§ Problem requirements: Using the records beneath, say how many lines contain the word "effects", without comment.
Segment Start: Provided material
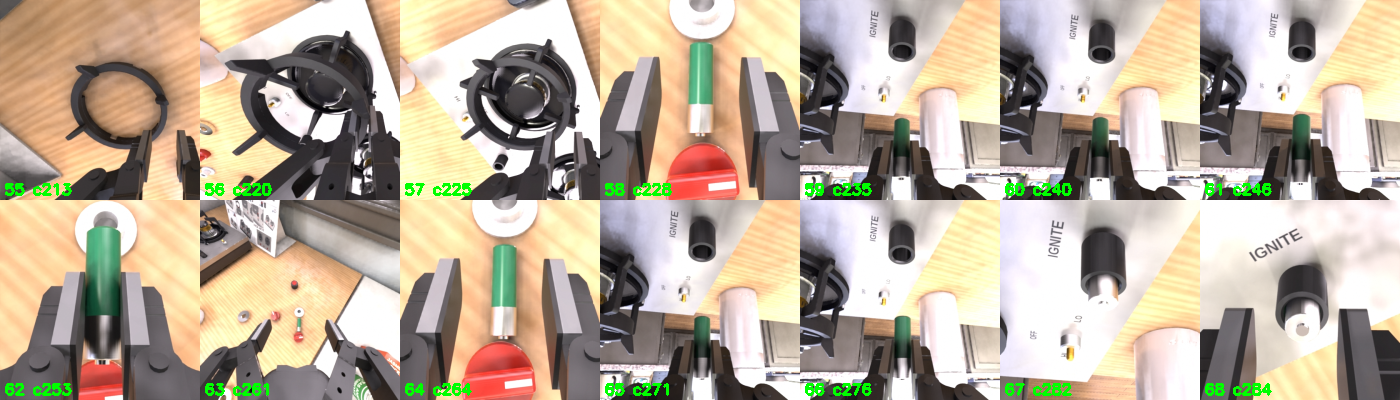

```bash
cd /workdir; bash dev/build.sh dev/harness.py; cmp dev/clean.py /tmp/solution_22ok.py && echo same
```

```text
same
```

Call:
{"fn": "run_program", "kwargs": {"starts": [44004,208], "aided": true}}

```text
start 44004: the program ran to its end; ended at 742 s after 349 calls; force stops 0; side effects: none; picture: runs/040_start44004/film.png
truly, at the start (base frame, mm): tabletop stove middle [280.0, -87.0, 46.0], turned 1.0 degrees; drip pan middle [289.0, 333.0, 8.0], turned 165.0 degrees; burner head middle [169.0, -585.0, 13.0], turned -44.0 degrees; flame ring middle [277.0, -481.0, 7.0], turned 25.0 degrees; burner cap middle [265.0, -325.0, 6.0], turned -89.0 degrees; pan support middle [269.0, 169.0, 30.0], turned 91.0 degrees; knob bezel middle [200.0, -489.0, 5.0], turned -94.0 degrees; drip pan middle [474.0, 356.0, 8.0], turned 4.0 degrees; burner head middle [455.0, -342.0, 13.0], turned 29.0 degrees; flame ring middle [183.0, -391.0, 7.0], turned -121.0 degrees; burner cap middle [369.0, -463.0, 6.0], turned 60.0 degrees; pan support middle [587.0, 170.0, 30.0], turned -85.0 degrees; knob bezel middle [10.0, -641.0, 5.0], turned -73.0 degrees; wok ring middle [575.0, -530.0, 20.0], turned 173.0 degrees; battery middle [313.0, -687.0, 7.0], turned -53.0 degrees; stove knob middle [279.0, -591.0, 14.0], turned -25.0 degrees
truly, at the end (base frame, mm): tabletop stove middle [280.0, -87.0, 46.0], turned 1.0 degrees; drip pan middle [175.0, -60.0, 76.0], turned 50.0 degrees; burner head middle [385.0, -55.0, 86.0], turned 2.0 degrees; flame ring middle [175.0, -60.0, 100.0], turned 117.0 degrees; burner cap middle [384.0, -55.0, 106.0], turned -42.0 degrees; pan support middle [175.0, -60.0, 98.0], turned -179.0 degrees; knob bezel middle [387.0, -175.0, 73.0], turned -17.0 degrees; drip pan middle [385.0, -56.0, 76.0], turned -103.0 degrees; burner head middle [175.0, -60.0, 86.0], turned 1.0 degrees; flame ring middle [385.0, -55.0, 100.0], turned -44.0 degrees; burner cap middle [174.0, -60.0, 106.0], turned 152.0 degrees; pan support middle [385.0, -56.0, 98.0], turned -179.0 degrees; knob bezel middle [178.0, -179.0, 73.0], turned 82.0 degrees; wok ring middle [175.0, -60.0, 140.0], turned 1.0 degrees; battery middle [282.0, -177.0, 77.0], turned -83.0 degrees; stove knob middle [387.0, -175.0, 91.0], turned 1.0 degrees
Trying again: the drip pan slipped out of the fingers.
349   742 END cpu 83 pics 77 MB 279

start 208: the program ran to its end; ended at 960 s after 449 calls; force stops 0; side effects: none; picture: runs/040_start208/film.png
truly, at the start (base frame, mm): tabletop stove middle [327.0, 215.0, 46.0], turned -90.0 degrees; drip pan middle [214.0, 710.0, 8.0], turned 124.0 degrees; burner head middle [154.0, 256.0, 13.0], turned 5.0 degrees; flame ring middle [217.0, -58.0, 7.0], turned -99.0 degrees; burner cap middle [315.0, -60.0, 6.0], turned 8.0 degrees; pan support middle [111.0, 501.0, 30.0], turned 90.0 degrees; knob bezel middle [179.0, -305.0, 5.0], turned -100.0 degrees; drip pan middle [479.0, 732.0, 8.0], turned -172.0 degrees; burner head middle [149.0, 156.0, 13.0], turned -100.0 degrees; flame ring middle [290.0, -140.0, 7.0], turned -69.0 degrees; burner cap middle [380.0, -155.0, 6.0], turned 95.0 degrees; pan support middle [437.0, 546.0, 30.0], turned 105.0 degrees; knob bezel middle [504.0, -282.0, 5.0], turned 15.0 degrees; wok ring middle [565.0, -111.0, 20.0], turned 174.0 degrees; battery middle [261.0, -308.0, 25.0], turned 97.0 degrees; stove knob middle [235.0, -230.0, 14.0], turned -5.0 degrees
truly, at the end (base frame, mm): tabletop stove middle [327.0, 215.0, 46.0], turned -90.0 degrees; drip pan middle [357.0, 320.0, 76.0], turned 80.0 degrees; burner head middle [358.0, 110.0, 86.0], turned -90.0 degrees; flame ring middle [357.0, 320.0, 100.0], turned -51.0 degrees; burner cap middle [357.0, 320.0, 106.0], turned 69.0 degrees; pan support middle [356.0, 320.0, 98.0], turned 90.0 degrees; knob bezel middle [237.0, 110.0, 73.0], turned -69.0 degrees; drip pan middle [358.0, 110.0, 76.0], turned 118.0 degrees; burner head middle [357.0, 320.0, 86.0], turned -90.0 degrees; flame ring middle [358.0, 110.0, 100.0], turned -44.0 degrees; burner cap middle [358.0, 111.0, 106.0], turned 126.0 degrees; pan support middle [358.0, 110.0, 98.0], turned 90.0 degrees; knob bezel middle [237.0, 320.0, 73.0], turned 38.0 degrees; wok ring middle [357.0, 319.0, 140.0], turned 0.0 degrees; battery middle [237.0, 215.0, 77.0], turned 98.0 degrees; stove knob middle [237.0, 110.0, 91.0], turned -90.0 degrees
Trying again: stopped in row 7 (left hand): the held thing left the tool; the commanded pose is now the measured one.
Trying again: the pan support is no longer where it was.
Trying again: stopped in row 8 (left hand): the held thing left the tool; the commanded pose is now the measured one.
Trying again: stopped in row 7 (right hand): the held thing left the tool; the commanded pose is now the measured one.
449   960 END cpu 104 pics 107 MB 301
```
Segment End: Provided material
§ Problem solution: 2